The remainder of this paper is organized as follows. Section 2 presents the background and related studies. Section 3 describes the anomaly detection methods and the characteristics of the data used for the experiments. The experimental results are presented and discussed in Sections 4 and 5. Section 6 provides the conclusion and future work.

2 Related Work

To predict the toxic content of the sentence, after preparing the text to work with a machine, the next step using classifiers like the machine learning approach to work with the detection.
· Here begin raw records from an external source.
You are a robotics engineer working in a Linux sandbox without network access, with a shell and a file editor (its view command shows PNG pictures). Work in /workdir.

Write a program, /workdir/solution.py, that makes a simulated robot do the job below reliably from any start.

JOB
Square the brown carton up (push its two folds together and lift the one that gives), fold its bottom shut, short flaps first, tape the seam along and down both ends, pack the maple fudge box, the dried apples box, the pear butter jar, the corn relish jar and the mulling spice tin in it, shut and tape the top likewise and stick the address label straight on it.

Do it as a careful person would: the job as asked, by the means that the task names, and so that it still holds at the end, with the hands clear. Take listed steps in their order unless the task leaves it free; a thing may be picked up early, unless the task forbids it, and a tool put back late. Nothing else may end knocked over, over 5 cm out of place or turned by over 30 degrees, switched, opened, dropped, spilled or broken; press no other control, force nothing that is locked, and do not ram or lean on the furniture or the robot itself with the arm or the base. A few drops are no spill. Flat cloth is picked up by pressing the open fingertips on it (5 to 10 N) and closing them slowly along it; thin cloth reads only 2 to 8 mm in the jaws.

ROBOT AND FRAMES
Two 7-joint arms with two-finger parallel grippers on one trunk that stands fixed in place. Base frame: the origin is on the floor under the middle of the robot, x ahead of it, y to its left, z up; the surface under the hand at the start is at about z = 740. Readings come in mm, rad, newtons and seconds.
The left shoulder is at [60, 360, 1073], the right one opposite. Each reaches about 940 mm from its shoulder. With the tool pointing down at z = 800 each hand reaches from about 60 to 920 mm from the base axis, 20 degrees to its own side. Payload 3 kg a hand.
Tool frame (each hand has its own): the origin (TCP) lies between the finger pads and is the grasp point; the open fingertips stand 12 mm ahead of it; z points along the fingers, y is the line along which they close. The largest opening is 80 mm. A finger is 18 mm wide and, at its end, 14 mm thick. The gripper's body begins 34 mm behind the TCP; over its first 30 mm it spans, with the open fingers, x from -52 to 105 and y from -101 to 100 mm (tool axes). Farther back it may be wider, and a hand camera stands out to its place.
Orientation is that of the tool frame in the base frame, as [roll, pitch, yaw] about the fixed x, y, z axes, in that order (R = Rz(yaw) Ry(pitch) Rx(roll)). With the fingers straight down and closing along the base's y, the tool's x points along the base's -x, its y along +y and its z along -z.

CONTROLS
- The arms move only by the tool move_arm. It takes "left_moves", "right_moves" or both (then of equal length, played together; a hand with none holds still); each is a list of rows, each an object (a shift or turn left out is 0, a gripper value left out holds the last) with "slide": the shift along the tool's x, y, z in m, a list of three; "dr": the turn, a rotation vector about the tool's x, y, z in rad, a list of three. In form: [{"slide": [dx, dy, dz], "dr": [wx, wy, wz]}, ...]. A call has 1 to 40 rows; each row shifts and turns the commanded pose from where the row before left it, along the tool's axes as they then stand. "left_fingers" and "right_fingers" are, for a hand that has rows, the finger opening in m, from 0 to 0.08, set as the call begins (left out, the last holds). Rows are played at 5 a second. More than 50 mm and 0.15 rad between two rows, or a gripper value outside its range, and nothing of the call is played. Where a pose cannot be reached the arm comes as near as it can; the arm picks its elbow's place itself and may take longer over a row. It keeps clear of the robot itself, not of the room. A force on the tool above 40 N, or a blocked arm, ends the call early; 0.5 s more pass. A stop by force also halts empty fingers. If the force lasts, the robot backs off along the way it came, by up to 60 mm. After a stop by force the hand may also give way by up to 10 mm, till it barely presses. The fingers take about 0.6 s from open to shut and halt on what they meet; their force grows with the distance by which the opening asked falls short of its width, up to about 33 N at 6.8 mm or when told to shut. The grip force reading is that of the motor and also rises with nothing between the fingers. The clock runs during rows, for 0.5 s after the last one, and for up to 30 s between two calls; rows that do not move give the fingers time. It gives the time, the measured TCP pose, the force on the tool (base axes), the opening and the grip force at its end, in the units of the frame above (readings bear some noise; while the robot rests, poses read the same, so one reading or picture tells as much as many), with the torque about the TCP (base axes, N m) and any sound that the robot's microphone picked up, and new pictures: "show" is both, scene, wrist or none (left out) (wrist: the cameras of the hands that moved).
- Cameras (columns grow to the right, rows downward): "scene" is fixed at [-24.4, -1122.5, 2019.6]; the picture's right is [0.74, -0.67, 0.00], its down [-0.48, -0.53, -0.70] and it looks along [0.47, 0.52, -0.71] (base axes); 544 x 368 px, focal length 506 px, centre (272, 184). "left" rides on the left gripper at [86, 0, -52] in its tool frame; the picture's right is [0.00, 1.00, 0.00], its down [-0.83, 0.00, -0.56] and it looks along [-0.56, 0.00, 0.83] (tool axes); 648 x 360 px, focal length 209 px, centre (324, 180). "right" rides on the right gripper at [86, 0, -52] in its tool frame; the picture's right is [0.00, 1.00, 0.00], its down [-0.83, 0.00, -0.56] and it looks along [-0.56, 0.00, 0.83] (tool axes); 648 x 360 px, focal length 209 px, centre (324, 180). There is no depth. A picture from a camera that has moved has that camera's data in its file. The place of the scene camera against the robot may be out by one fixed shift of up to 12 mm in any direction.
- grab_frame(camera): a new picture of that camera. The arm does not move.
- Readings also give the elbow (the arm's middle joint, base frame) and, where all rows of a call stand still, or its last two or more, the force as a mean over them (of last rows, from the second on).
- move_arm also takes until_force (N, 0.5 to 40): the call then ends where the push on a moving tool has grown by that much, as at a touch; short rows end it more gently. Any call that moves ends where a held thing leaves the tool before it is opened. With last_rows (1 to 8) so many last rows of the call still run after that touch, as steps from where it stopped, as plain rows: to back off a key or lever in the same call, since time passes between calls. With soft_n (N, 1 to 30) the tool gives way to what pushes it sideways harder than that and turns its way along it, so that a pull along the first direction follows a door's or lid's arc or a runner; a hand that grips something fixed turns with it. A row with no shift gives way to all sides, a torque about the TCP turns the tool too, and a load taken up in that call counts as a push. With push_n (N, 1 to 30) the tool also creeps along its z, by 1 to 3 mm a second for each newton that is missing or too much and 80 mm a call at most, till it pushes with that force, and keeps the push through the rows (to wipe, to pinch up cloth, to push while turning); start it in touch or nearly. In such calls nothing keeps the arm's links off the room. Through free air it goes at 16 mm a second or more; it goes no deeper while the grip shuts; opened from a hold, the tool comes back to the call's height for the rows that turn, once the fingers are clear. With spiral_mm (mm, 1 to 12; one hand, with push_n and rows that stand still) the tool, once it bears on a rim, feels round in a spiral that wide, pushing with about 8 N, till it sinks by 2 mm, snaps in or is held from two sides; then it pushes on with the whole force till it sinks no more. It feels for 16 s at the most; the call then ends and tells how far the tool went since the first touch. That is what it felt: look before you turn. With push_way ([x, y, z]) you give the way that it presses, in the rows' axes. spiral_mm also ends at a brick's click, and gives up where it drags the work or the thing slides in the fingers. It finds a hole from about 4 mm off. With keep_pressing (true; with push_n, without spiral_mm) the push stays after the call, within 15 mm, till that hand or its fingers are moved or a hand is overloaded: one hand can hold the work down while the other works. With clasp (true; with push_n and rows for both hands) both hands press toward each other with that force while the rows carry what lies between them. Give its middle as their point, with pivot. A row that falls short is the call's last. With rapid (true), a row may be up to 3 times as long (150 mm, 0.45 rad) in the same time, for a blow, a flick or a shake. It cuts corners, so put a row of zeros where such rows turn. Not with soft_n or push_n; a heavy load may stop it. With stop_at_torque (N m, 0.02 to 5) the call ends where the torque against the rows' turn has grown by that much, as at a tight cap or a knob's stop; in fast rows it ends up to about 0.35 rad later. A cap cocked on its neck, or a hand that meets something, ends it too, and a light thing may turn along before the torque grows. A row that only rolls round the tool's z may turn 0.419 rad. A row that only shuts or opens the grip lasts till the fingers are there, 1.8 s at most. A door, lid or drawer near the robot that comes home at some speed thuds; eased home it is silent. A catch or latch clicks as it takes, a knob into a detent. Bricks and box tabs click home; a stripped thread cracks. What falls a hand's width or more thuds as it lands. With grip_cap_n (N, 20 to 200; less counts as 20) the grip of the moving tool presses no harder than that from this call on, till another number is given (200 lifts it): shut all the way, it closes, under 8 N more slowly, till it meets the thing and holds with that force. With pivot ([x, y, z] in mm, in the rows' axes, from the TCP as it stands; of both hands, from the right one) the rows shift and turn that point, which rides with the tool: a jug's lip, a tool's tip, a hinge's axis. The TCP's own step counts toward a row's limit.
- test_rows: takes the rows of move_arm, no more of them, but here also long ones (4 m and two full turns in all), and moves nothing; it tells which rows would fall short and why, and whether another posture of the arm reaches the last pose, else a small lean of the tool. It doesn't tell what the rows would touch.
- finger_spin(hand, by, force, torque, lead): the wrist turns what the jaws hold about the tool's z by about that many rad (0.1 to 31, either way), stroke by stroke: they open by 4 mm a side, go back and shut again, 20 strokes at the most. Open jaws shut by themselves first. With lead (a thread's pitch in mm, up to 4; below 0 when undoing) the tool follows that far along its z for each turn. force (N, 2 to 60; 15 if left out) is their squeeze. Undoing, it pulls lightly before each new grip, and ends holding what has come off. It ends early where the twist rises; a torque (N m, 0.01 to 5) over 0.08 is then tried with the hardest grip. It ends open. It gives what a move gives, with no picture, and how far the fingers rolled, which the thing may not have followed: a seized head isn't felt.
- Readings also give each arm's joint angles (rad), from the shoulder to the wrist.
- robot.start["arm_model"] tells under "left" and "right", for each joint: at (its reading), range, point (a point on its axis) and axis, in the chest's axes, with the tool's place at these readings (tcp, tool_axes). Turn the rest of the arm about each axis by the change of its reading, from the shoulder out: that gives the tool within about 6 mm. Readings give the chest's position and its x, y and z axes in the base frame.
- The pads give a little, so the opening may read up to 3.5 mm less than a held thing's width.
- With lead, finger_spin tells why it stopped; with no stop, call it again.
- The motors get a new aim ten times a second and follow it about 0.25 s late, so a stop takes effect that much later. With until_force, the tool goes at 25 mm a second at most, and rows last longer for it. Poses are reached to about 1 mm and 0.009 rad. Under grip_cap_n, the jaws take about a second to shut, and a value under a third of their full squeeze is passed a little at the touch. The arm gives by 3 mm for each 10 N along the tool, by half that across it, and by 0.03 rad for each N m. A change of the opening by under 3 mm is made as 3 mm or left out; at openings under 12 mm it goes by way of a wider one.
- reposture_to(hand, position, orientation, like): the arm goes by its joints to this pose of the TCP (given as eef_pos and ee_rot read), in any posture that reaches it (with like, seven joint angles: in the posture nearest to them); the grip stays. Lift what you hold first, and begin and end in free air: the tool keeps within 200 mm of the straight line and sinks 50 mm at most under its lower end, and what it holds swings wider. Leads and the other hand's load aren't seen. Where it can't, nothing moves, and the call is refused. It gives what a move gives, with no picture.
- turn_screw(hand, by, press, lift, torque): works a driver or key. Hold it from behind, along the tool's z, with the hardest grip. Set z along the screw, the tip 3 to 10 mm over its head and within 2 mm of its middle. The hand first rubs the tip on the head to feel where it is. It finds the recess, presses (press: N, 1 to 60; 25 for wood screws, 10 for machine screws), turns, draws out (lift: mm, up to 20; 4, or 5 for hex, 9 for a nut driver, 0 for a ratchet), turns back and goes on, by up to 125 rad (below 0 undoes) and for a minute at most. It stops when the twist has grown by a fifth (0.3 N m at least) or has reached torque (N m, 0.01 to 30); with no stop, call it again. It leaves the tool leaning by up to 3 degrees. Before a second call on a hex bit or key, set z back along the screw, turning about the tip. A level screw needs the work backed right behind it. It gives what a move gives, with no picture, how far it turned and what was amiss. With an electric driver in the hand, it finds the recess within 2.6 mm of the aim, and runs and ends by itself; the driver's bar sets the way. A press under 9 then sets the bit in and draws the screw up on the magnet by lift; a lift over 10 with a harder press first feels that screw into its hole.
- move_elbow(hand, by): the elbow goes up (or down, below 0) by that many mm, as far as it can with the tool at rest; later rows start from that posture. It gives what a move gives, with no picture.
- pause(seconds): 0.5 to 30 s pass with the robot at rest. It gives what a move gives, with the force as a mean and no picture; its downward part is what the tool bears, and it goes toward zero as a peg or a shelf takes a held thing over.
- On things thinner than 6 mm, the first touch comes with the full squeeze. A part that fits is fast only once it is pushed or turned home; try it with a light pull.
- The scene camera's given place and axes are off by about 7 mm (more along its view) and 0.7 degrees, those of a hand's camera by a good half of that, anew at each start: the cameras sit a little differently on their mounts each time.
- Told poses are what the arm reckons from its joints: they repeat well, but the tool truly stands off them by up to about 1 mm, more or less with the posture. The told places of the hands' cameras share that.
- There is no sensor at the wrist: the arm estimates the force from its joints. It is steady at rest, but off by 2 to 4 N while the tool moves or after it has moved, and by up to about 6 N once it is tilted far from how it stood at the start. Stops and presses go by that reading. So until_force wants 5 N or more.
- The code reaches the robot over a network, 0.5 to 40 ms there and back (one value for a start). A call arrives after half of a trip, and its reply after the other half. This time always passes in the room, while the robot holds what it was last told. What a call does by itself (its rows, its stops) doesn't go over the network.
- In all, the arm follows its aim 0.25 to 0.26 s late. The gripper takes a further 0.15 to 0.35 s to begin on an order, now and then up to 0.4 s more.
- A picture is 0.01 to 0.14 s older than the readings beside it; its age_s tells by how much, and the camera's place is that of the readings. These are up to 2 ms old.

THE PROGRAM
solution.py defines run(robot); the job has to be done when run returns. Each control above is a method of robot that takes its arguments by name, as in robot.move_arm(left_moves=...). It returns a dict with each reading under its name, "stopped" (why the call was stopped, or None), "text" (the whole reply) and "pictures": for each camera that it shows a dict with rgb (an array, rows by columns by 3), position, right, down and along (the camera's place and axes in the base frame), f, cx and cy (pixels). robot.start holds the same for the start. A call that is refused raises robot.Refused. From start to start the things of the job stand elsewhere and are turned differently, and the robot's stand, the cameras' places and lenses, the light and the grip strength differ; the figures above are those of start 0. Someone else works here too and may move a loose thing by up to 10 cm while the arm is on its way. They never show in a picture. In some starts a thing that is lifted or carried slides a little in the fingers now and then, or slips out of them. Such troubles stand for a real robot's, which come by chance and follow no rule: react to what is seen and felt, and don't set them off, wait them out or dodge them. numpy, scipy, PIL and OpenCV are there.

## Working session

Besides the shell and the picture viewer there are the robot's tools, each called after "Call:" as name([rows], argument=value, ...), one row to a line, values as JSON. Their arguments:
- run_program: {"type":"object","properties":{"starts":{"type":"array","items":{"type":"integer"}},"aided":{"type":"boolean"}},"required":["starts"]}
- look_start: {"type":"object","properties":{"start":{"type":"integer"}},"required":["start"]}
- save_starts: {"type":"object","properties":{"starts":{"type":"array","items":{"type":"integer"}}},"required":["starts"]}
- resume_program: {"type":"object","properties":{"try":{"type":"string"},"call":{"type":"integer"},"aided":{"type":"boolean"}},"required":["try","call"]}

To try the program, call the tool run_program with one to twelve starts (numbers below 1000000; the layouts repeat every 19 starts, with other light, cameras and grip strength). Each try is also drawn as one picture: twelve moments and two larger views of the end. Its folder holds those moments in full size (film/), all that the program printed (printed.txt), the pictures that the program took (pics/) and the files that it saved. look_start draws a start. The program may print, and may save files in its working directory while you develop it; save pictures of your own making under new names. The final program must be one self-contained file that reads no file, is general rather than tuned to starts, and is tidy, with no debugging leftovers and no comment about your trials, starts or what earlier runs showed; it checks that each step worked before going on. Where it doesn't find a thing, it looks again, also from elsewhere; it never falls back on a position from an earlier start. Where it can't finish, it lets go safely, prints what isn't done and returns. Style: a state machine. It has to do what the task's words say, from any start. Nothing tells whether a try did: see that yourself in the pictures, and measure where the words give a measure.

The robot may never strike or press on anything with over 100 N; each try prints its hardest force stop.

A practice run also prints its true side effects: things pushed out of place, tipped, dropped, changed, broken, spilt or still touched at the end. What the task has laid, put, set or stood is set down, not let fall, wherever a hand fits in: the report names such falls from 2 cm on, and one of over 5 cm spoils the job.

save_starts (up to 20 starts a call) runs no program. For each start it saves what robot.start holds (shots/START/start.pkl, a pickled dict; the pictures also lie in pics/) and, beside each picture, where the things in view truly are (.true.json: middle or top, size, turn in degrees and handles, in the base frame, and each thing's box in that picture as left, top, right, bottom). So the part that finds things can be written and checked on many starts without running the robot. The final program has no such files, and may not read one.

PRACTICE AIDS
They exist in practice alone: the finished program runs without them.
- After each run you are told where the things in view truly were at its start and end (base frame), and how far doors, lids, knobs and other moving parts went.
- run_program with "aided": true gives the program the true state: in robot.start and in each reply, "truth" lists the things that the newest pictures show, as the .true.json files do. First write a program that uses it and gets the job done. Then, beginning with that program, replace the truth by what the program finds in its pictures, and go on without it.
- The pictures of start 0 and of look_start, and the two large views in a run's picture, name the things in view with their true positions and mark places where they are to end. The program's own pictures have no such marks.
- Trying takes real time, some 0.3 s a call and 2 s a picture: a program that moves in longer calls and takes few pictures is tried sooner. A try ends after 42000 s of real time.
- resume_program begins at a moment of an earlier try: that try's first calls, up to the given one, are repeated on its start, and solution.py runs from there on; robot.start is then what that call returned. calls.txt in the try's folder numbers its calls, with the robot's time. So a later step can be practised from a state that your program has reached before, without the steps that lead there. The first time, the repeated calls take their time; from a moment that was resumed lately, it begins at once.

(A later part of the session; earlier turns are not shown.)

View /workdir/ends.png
In machine learning approaches, it could be categorized into unsupervised, semi-supervised, and supervised approaches. While supervised learning depends on manual labeling of a large volume dataset, on the other side unsupervised learning does not rely on human labor and it’s a domain-independent approach that is capable of handling a diversity of the content. Supervised learning effectively to capture small scale event but in the contrast, it needs a manual label of the data set, while unsupervised learning has limited power to handle small scale event, that’s why Hua et al. [4] proposed to use semi-supervised learning to using labeled data in conjunction with unlabeled data. In supervised classification, Burnap and Williams [5] worked on a variety of supervised classifiers and resulted in a similar performance of each classifier but the accuracy could be changed depending on the setting of the features. Moreover, in the semi-supervised learning domain, Xiang et al. [6] claimed that their proposed approach could be a good alternative to tackle the cost problem of supervised approaches to detect toxic content. One of the works in unsupervised learning by Giftari et al. [7] proposed to utilize a bootstrapping approach to build the toxic content lexicon and their best results were obtained with combined semantic hate and their based features.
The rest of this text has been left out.